National central banks play an important role in the foreign exchange markets. They try to control the money supply, inflation, and/or interest rates and often have official or unofficial target rates for their currencies. They can use their often substantial foreign exchange reserves to stabilize the market. Milton Friedman argued that the best stabilization strategy would be for central banks to buy when the exchange rate is too low, and to sell when the rate is too high — that is, to trade for a profit based on their more precise information. Nevertheless, the effectiveness of central bank "stabilizing speculation" is doubtful because central banks do not go bankrupt if they make large losses, like other traders would, and there is no convincing evidence that they do make a profit trading.The mere expectation or rumor of central bank intervention might be enough to stabilize a currency, but aggressive intervention might be used several times each year in countries with a dirty float currency regime. Central banks do not always achieve their objectives. The combined resources of the market can easily overwhelm any central bank. Several scenarios of this nature were seen in the 1992–93 ERM collapse, and in more recent times in Southeast Asia.
Hedge funds have have gained a reputation for aggressive currency speculation since 1996. They control billions of dollars of equity and may borrow billions more, and thus may overwhelm intervention by central banks to support almost any currency, if the economic fundamentals are in the hedge funds' favor.
Investment management firms
Investment management firms (who typically manage large accounts on behalf of customers such as pension funds and endowments) use the foreign exchange market to facilitate transactions in foreign securities. For example, an investment manager bearing an international equity portfolio needs to purchase and sell several pairs of foreign currencies to pay for foreign securities purchases.Some investment management firms also have more speculative specialist currency overlay operations, which manage clients' currency exposures with the aim of generating profits as well as limiting risk.
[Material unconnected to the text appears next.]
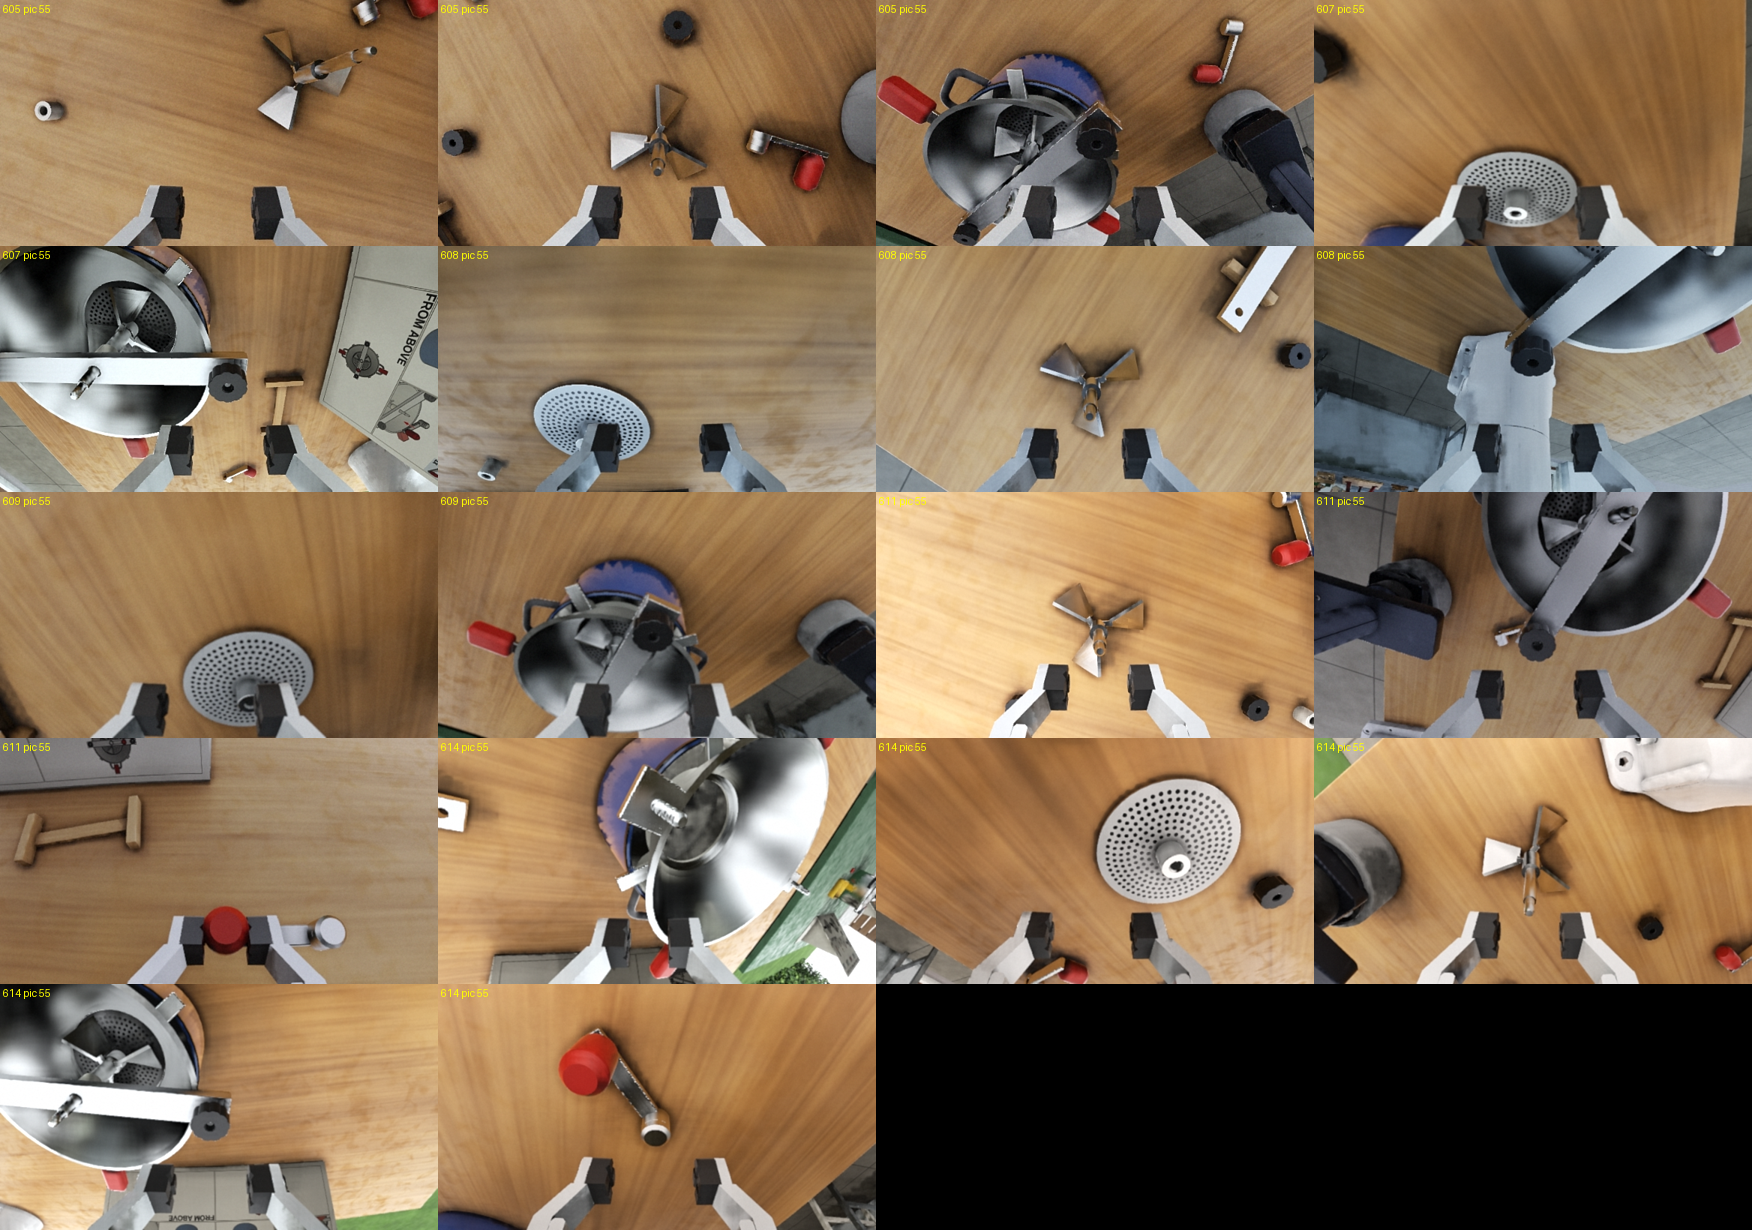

Whilst the number of this type of specialist firms is quite small, many have a large value of assets under management (AUM), and hence can generate large trades.
Retail forex brokers
There are two types of retail brokers offering the opportunity for speculative trading.Retail forex brokers or Market makers. Retail traders (individuals) are a small fraction of this market and may only participate indirectly through brokers or banks. Retail forex brokers, while largely controlled and regulated by the CFTC and NFA might be subject to forex scams. At present, the NFA and CFTC are imposing stricter requirements, particularly in relation to the amount of Net Capitalization required of its members. As a result many of the smaller, and perhaps questionable brokers are now gone. It is not widely understood that retail brokers and market makers typically trade against their clients and frequently take the other side of their trades. This can often create a potential conflict of interest and give rise to some of the unpleasant experiences some traders have had. A move toward NDD (No Dealing Desk) and STP (Straight Through Processing) has helped to resolve some of these concerns and restore trader confidence, but caution is still advised in ensuring that all is as it is presented.
Economic factors
These include economic policy, disseminated by government agencies and central banks, economic conditions, generally revealed through economic reports, and other economic indicators.Economic policy comprises government fiscal policy (budget/spending practices) and monetary policy (the means by which a government's central bank influences the supply and "cost" of money, which is reflected by the level of interest rates).